Long term planning, and creating the time needed for the effect of interventions to grow is essential.  At the same time, it is crucial to achieve some success quickly to maintain momentum and energy within the organization and in society for the implementation of other interventions. To achieve this, we recommend the following considerations:

  • Defining quick wins to create momentum forward, so long as addiction to short terms fixes or fixes aimed at non-structural changes are avoided.
  • Defining a number of mid-term goals which are enabled by these first quick-wins and build upon and reinforce these first steps. Likewise, mid-term goals should also pave the way for the interventions which will follow. Where the implementation of mid-term interventions is a prerequisite for more long-term aspirations, these are prioritized above others. Because of a delays within the system, it is very important to take into account the build-up period required for these measures to have an impact.
  • Defining one or two more ambitious interventions at the end of the roadmap’s timespan: make sure that interventions proposed on the short and medium term strengthen the feasibility and effectiveness of these measures rather than weakening it or creating lock-ins which hamper their implementation.

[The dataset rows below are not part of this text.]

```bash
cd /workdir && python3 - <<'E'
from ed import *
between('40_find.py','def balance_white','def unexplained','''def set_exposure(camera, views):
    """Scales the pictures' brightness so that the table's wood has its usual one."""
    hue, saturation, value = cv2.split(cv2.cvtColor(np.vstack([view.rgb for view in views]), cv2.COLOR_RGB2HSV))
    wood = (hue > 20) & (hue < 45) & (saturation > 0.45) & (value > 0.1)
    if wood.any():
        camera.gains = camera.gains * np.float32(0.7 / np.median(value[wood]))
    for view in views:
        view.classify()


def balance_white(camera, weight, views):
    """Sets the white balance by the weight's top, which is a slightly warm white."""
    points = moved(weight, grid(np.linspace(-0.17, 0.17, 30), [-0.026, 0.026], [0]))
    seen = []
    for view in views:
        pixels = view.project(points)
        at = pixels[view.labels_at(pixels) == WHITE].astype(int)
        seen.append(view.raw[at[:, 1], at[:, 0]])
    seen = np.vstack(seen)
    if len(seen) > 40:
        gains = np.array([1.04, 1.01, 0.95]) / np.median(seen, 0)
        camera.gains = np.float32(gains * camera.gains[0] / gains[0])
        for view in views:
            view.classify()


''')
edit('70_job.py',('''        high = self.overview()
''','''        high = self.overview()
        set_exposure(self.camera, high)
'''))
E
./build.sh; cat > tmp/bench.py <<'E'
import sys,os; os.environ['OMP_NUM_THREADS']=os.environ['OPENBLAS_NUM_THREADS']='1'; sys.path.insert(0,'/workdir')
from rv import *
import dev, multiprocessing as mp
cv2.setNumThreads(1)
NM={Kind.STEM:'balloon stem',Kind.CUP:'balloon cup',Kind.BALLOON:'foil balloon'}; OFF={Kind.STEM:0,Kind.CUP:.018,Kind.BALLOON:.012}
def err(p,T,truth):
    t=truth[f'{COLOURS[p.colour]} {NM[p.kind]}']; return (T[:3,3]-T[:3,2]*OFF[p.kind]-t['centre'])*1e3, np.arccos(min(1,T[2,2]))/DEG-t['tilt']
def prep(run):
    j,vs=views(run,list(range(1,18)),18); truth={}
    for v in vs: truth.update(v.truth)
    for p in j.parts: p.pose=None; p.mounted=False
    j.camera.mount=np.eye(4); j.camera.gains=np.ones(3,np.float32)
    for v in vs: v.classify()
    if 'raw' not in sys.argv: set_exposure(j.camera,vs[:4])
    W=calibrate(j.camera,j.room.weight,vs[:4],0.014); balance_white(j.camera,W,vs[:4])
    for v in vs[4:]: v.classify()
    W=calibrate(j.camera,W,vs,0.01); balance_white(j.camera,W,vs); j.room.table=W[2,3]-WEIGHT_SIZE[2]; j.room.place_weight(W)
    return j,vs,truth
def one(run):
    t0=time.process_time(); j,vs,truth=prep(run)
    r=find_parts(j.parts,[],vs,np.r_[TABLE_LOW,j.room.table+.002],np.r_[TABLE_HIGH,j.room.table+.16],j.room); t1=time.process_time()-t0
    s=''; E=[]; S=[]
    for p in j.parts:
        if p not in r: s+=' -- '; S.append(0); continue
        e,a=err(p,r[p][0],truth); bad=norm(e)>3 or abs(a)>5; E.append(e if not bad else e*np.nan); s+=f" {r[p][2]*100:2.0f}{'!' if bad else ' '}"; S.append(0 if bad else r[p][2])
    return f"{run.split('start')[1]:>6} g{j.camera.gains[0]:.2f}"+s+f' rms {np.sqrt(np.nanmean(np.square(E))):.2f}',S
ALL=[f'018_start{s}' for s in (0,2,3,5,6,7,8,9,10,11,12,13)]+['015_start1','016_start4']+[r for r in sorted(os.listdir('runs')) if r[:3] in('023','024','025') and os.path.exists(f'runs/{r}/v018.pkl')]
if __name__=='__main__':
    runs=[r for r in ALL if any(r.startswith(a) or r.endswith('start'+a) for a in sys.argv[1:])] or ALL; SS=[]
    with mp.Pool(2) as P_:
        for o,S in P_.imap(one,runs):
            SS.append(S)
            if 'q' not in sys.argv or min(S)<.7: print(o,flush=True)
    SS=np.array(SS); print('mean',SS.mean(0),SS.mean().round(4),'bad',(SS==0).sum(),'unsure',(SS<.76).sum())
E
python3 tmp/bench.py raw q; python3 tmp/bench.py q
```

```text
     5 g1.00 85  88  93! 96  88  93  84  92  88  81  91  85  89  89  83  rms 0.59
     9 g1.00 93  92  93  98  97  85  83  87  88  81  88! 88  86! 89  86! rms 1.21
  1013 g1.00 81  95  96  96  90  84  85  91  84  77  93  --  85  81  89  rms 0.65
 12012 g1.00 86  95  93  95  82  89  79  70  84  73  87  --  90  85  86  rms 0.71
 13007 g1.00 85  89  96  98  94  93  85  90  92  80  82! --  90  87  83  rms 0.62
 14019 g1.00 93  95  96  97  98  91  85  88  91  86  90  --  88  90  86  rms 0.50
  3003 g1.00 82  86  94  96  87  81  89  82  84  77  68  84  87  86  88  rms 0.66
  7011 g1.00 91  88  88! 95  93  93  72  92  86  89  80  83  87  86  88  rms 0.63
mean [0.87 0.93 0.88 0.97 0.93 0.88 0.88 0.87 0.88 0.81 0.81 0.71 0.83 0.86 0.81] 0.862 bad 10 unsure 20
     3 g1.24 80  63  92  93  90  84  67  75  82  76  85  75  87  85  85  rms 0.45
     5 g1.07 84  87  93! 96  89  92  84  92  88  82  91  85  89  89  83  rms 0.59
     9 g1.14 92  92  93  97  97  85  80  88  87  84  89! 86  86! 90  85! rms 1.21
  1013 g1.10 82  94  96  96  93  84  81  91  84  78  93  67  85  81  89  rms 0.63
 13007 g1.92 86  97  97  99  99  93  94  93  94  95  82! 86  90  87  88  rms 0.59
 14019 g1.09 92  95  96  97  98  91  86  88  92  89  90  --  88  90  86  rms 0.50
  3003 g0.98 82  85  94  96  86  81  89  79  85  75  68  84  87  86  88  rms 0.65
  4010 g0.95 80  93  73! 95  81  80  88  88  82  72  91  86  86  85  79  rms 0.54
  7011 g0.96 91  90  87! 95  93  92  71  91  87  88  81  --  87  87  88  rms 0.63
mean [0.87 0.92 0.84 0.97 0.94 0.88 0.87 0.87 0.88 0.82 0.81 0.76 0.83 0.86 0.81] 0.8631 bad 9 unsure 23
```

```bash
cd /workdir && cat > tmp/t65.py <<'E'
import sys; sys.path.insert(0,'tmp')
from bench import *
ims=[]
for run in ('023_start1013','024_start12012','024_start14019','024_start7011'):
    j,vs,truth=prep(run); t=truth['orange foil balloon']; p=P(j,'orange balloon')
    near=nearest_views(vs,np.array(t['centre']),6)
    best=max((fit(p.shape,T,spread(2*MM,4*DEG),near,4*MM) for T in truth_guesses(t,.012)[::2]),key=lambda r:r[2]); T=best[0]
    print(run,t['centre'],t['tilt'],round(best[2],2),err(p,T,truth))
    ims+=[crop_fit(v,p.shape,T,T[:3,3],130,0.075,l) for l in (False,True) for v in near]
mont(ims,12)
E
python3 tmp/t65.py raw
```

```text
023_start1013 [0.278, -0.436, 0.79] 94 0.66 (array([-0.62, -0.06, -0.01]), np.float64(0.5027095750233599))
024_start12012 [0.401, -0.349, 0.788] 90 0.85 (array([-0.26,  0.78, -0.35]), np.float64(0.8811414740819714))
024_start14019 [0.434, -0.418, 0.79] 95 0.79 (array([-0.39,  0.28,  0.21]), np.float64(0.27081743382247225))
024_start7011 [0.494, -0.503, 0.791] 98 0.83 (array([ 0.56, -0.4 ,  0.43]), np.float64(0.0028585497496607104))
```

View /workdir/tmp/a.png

Step 5: Continuous re-evaluation

Continuous re-evaluation of the roadmap is essential. It ensures that people can make necessary course corrections in systems that are ultimately too complex and dynamic to fully predict (Stroh, 2015). Continuous monitoring of the effectiveness of interventions that have been implemented, and continuous learning and observation regarding the way in which the system behaves ensures that measures are adapted or dropped when necessary, and that new options for intervening in the system continue to be explored. Re-evaluation of end-goals, or even the vision and values underlying these goals may also be necessary, albeit on a less frequent basis.   

7. Conclusions

7.1 Conclusions: How to further apply systems thinking to strategic development

Often organizations have a wide range of stakeholders, internal interests, large networks, and conflicting priorities, which may at times form a barrier for developing a central vision that everyone within the organization can agree upon and see their role in realizing. The application of systems thinking can serve a role in providing means for bringing together different stakeholders, establishing common ground between them, and enabling them to communicate and think systemically about their role in the realization of larger organizational goals.

While we, as an outside organization, are unable to decide for others which strategic pathways are the best forward, we belive that our methods can be used effectively by individuals and organizations to capitalize on their network’s existing strengths and expertise and to define new, high leverage focus areas. Especially when addressing impacts in complex systems such as the European food system, a systems thinking approach is particularly valuable.